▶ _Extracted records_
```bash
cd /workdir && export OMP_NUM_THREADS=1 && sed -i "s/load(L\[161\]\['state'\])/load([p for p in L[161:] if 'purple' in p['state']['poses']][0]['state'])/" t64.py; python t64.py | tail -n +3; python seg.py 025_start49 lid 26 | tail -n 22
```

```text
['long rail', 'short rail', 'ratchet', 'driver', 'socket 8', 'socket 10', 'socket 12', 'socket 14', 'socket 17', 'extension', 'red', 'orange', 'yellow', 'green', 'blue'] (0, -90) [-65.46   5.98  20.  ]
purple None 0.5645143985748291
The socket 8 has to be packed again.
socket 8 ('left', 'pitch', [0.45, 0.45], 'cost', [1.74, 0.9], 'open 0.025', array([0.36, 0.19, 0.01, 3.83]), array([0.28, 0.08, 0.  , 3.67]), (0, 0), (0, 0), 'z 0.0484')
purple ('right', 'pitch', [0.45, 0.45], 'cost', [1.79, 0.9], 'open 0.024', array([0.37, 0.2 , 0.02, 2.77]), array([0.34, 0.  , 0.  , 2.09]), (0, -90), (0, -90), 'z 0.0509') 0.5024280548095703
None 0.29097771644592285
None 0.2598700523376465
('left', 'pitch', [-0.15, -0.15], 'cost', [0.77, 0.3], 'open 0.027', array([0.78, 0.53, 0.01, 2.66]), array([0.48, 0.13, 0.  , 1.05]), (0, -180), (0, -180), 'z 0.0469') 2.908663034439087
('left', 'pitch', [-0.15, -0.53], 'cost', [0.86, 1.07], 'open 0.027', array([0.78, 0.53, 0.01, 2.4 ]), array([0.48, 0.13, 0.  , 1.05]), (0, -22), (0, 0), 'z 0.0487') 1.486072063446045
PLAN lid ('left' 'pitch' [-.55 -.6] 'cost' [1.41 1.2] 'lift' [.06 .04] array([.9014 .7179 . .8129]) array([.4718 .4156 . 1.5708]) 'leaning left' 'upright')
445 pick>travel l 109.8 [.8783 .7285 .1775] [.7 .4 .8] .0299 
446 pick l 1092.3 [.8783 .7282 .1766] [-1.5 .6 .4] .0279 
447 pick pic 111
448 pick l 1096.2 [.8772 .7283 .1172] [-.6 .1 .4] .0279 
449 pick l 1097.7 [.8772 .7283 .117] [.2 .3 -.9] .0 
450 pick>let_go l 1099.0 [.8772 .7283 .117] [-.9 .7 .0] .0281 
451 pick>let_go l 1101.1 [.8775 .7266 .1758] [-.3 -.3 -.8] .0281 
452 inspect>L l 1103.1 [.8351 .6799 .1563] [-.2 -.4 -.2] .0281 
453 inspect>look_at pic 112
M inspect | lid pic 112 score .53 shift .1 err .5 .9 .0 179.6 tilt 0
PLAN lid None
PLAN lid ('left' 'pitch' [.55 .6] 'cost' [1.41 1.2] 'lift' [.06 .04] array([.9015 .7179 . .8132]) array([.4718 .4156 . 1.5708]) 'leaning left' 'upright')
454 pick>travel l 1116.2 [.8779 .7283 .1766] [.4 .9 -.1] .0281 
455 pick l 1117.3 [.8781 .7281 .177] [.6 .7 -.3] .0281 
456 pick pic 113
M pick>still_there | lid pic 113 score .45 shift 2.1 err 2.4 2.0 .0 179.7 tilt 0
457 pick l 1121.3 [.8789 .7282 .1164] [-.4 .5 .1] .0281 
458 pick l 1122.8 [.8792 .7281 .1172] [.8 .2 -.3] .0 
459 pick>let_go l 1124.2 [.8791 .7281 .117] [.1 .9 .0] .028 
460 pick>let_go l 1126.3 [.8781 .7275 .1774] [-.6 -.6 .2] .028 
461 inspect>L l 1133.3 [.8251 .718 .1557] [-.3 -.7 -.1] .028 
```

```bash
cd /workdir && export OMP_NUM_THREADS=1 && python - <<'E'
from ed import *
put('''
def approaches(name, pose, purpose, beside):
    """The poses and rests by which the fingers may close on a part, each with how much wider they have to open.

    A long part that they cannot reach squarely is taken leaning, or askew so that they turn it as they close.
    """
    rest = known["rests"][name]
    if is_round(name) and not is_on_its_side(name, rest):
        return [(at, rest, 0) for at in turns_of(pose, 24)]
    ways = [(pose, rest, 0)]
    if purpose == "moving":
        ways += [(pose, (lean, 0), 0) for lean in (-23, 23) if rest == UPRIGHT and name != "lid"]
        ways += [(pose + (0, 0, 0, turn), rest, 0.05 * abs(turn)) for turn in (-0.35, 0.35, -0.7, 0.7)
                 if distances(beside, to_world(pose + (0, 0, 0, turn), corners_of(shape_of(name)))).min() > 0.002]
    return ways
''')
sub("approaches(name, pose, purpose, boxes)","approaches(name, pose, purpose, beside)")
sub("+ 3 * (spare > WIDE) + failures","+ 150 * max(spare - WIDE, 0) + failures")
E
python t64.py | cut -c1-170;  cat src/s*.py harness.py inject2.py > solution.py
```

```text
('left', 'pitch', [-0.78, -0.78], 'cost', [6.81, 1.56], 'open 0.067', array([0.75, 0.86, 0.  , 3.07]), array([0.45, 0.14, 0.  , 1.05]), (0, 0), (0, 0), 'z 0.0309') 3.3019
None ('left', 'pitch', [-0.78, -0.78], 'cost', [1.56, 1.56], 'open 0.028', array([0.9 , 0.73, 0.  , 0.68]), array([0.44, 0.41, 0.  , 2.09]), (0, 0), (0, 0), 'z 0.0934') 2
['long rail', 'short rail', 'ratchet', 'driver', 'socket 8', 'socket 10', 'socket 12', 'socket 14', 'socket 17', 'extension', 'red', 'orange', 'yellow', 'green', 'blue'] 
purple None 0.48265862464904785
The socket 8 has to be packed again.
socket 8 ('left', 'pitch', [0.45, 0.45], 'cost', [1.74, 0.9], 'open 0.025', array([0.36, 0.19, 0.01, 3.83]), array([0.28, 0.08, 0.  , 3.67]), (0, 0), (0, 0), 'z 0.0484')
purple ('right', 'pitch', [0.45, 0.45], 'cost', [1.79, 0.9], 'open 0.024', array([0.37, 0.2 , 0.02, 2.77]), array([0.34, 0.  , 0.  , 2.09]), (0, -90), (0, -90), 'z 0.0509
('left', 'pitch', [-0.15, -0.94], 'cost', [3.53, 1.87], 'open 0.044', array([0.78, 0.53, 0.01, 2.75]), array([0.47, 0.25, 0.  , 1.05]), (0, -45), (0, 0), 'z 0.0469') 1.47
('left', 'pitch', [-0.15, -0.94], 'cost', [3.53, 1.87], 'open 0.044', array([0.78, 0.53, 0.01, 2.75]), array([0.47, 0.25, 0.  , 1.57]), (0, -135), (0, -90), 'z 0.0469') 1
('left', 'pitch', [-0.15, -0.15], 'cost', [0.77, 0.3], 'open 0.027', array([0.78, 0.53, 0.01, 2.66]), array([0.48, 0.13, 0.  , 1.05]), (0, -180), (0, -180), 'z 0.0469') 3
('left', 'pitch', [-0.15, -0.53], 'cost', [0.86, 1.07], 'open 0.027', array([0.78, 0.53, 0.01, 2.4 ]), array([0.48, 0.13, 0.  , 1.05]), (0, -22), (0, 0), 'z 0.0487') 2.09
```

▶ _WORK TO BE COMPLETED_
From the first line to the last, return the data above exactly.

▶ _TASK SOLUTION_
```bash
cd /workdir && export OMP_NUM_THREADS=1 && sed -i "s/load(L\[161\]\['state'\])/load([p for p in L[161:] if 'purple' in p['state']['poses']][0]['state'])/" t64.py; python t64.py | tail -n +3; python seg.py 025_start49 lid 26 | tail -n 22
```

```text
['long rail', 'short rail', 'ratchet', 'driver', 'socket 8', 'socket 10', 'socket 12', 'socket 14', 'socket 17', 'extension', 'red', 'orange', 'yellow', 'green', 'blue'] (0, -90) [-65.46   5.98  20.  ]
purple None 0.5645143985748291
The socket 8 has to be packed again.
socket 8 ('left', 'pitch', [0.45, 0.45], 'cost', [1.74, 0.9], 'open 0.025', array([0.36, 0.19, 0.01, 3.83]), array([0.28, 0.08, 0.  , 3.67]), (0, 0), (0, 0), 'z 0.0484')
purple ('right', 'pitch', [0.45, 0.45], 'cost', [1.79, 0.9], 'open 0.024', array([0.37, 0.2 , 0.02, 2.77]), array([0.34, 0.  , 0.  , 2.09]), (0, -90), (0, -90), 'z 0.0509') 0.5024280548095703
None 0.29097771644592285
None 0.2598700523376465
('left', 'pitch', [-0.15, -0.15], 'cost', [0.77, 0.3], 'open 0.027', array([0.78, 0.53, 0.01, 2.66]), array([0.48, 0.13, 0.  , 1.05]), (0, -180), (0, -180), 'z 0.0469') 2.908663034439087
('left', 'pitch', [-0.15, -0.53], 'cost', [0.86, 1.07], 'open 0.027', array([0.78, 0.53, 0.01, 2.4 ]), array([0.48, 0.13, 0.  , 1.05]), (0, -22), (0, 0), 'z 0.0487') 1.486072063446045
PLAN lid ('left' 'pitch' [-.55 -.6] 'cost' [1.41 1.2] 'lift' [.06 .04] array([.9014 .7179 . .8129]) array([.4718 .4156 . 1.5708]) 'leaning left' 'upright')
445 pick>travel l 109.8 [.8783 .7285 .1775] [.7 .4 .8] .0299 
446 pick l 1092.3 [.8783 .7282 .1766] [-1.5 .6 .4] .0279 
447 pick pic 111
448 pick l 1096.2 [.8772 .7283 .1172] [-.6 .1 .4] .0279 
449 pick l 1097.7 [.8772 .7283 .117] [.2 .3 -.9] .0 
450 pick>let_go l 1099.0 [.8772 .7283 .117] [-.9 .7 .0] .0281 
451 pick>let_go l 1101.1 [.8775 .7266 .1758] [-.3 -.3 -.8] .0281 
452 inspect>L l 1103.1 [.8351 .6799 .1563] [-.2 -.4 -.2] .0281 
453 inspect>look_at pic 112
M inspect | lid pic 112 score .53 shift .1 err .5 .9 .0 179.6 tilt 0
PLAN lid None
PLAN lid ('left' 'pitch' [.55 .6] 'cost' [1.41 1.2] 'lift' [.06 .04] array([.9015 .7179 . .8132]) array([.4718 .4156 . 1.5708]) 'leaning left' 'upright')
454 pick>travel l 1116.2 [.8779 .7283 .1766] [.4 .9 -.1] .0281 
455 pick l 1117.3 [.8781 .7281 .177] [.6 .7 -.3] .0281 
456 pick pic 113
M pick>still_there | lid pic 113 score .45 shift 2.1 err 2.4 2.0 .0 179.7 tilt 0
457 pick l 1121.3 [.8789 .7282 .1164] [-.4 .5 .1] .0281 
458 pick l 1122.8 [.8792 .7281 .1172] [.8 .2 -.3] .0 
459 pick>let_go l 1124.2 [.8791 .7281 .117] [.1 .9 .0] .028 
460 pick>let_go l 1126.3 [.8781 .7275 .1774] [-.6 -.6 .2] .028 
461 inspect>L l 1133.3 [.8251 .718 .1557] [-.3 -.7 -.1] .028 
```

```bash
cd /workdir && export OMP_NUM_THREADS=1 && python - <<'E'
from ed import *
put('''
def approaches(name, pose, purpose, beside):
    """The poses and rests by which the fingers may close on a part, each with how much wider they have to open.

    A long part that they cannot reach squarely is taken leaning, or askew so that they turn it as they close.
    """
    rest = known["rests"][name]
    if is_round(name) and not is_on_its_side(name, rest):
        return [(at, rest, 0) for at in turns_of(pose, 24)]
    ways = [(pose, rest, 0)]
    if purpose == "moving":
        ways += [(pose, (lean, 0), 0) for lean in (-23, 23) if rest == UPRIGHT and name != "lid"]
        ways += [(pose + (0, 0, 0, turn), rest, 0.05 * abs(turn)) for turn in (-0.35, 0.35, -0.7, 0.7)
                 if distances(beside, to_world(pose + (0, 0, 0, turn), corners_of(shape_of(name)))).min() > 0.002]
    return ways
''')
sub("approaches(name, pose, purpose, boxes)","approaches(name, pose, purpose, beside)")
sub("+ 3 * (spare > WIDE) + failures","+ 150 * max(spare - WIDE, 0) + failures")
E
python t64.py | cut -c1-170;  cat src/s*.py harness.py inject2.py > solution.py
```

```text
('left', 'pitch', [-0.78, -0.78], 'cost', [6.81, 1.56], 'open 0.067', array([0.75, 0.86, 0.  , 3.07]), array([0.45, 0.14, 0.  , 1.05]), (0, 0), (0, 0), 'z 0.0309') 3.3019
None ('left', 'pitch', [-0.78, -0.78], 'cost', [1.56, 1.56], 'open 0.028', array([0.9 , 0.73, 0.  , 0.68]), array([0.44, 0.41, 0.  , 2.09]), (0, 0), (0, 0), 'z 0.0934') 2
['long rail', 'short rail', 'ratchet', 'driver', 'socket 8', 'socket 10', 'socket 12', 'socket 14', 'socket 17', 'extension', 'red', 'orange', 'yellow', 'green', 'blue'] 
purple None 0.48265862464904785
The socket 8 has to be packed again.
socket 8 ('left', 'pitch', [0.45, 0.45], 'cost', [1.74, 0.9], 'open 0.025', array([0.36, 0.19, 0.01, 3.83]), array([0.28, 0.08, 0.  , 3.67]), (0, 0), (0, 0), 'z 0.0484')
purple ('right', 'pitch', [0.45, 0.45], 'cost', [1.79, 0.9], 'open 0.024', array([0.37, 0.2 , 0.02, 2.77]), array([0.34, 0.  , 0.  , 2.09]), (0, -90), (0, -90), 'z 0.0509
('left', 'pitch', [-0.15, -0.94], 'cost', [3.53, 1.87], 'open 0.044', array([0.78, 0.53, 0.01, 2.75]), array([0.47, 0.25, 0.  , 1.05]), (0, -45), (0, 0), 'z 0.0469') 1.47
('left', 'pitch', [-0.15, -0.94], 'cost', [3.53, 1.87], 'open 0.044', array([0.78, 0.53, 0.01, 2.75]), array([0.47, 0.25, 0.  , 1.57]), (0, -135), (0, -90), 'z 0.0469') 1
('left', 'pitch', [-0.15, -0.15], 'cost', [0.77, 0.3], 'open 0.027', array([0.78, 0.53, 0.01, 2.66]), array([0.48, 0.13, 0.  , 1.05]), (0, -180), (0, -180), 'z 0.0469') 3
('left', 'pitch', [-0.15, -0.53], 'cost', [0.86, 1.07], 'open 0.027', array([0.78, 0.53, 0.01, 2.4 ]), array([0.48, 0.13, 0.  , 1.05]), (0, -22), (0, 0), 'z 0.0487') 2.09
```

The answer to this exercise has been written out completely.